Husband has plasmablastic lymphoma

Hi everyone:  Thanks for letting me join this group, even though I'm in New Mexico, USA.  I saw some of your very helpful posts while searching for help on the internet.  My husband had sinus surgery to remove some polyps, and the tissue is positive for plasmablastic lymphoma.  The research articles I've seen are very discouraging.  He's now gone through all the tests and we see the oncologist tomorrow.  He doesn't even have any symptoms!!  It's hard to believe.

I feel like I'm in suspended animation.  I'm walking through my day, numb and trying not to cry.  I know they tell you "don't go to the funeral today" when you get a diagnosis like this, but to enjoy what time you have left.  How do you turn off the faucet of fear, so you can do that?

I feel for all of you going through this.

Thanks

  • Hi Aggiegirl,

    Welcome to the boards.

    I take it this is the first visit with the oncologist?  I won't assume your frequenting 'Dr. Google' but obviously advice as to be careful what you read online stands even when it is serious medical journals (unless your medical understanding is very good of course).

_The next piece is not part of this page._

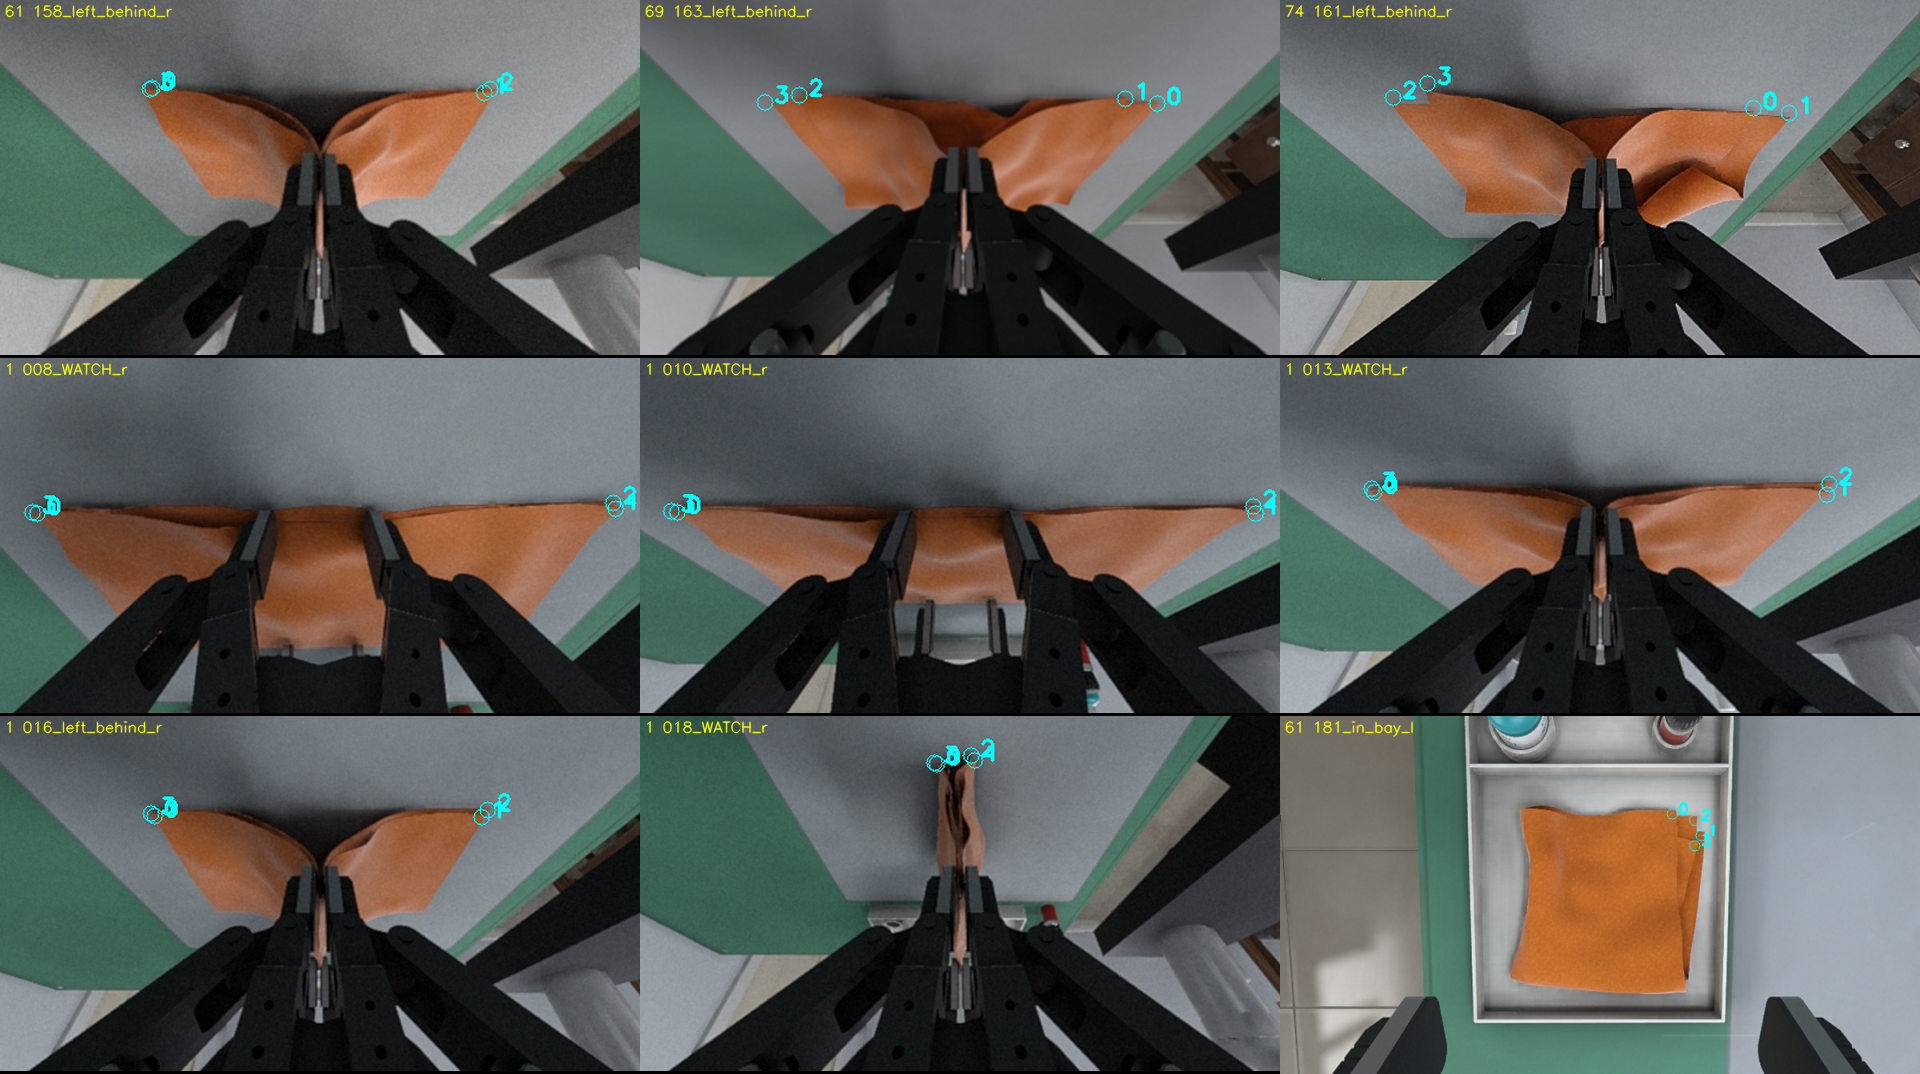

    I don't have your husband's diagnosis but got to stage 3 breast cancer with no symptoms (not even a palpable lump due to glandular tissue in both breasts) and it was only found because I was set in my head that I would not leave my GP's without a referral for early screening (I had a bad feeling and had twice in the last 5 years believed I had been referred for early screening but to no avail).  And that's the wonder of some cancers, they can have no symptoms until well down the line.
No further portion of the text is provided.